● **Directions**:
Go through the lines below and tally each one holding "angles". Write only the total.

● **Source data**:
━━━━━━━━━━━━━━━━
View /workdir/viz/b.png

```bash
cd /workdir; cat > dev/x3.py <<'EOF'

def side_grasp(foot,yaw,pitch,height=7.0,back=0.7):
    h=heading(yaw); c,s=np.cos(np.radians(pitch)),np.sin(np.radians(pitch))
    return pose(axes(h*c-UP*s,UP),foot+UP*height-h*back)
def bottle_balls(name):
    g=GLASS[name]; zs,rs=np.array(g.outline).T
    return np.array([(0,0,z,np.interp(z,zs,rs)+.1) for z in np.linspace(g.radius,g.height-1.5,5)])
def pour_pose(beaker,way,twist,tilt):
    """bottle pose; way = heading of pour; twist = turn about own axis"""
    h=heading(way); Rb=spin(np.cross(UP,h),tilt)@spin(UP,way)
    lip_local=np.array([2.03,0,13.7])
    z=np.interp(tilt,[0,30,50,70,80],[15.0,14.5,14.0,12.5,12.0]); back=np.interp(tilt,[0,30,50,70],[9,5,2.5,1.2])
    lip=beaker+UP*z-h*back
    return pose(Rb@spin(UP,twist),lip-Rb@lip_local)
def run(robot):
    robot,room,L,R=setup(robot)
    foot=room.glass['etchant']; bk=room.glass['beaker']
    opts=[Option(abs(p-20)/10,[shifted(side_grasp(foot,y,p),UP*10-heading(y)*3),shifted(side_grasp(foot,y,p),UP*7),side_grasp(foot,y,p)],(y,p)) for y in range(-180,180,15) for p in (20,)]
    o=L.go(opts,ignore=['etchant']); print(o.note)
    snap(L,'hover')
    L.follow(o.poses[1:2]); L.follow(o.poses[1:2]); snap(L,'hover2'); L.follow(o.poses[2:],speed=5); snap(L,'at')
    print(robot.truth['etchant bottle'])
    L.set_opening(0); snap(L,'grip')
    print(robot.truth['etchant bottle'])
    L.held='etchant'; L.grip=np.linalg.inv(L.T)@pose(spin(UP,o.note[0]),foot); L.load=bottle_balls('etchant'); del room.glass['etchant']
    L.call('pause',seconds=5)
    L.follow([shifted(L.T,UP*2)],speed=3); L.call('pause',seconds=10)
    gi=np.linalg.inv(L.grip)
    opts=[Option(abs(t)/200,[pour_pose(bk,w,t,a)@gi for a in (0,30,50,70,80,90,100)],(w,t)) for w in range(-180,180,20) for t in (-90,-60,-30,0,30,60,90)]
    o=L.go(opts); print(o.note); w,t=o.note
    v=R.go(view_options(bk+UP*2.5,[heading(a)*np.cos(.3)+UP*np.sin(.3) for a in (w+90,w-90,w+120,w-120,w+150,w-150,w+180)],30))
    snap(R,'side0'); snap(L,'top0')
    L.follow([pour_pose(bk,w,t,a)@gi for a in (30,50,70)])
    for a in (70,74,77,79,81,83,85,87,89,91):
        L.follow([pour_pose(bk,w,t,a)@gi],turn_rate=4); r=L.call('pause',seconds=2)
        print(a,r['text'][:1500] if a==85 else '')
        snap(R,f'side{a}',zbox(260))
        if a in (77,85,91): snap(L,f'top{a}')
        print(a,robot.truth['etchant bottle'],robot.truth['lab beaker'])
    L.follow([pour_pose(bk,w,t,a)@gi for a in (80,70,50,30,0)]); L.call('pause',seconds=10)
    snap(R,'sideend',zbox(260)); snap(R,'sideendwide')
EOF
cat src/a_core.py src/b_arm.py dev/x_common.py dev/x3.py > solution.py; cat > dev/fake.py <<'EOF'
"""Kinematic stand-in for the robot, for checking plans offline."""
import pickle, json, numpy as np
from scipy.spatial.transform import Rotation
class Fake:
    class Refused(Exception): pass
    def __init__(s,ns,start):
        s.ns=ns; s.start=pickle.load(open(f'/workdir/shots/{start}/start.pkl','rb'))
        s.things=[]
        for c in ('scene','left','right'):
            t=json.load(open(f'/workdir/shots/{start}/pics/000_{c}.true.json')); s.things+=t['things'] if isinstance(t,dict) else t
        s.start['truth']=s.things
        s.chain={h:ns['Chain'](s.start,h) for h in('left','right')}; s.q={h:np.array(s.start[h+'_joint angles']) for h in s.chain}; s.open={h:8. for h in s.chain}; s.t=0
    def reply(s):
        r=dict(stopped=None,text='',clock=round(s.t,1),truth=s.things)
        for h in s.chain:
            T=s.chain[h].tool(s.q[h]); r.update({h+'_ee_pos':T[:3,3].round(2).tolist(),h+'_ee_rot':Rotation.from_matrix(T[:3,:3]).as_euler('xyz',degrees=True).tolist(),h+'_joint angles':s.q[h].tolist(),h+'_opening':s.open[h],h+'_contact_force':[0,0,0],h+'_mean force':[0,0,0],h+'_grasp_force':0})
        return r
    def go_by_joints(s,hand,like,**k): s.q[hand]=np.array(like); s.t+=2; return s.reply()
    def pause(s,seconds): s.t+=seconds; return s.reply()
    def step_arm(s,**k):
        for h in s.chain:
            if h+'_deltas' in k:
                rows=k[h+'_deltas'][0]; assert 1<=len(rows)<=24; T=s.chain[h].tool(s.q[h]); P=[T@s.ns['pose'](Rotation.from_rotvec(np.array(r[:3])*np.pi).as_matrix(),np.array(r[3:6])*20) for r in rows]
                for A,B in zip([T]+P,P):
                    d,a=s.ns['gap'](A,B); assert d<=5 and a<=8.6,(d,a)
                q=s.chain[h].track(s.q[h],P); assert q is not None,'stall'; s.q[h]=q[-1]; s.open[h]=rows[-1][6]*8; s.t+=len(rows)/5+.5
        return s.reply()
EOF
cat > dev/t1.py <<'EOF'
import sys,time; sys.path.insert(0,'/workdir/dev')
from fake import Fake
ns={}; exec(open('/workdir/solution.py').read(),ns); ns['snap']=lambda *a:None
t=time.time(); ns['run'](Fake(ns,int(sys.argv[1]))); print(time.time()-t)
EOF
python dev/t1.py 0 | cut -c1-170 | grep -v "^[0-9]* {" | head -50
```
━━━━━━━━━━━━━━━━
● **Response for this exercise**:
2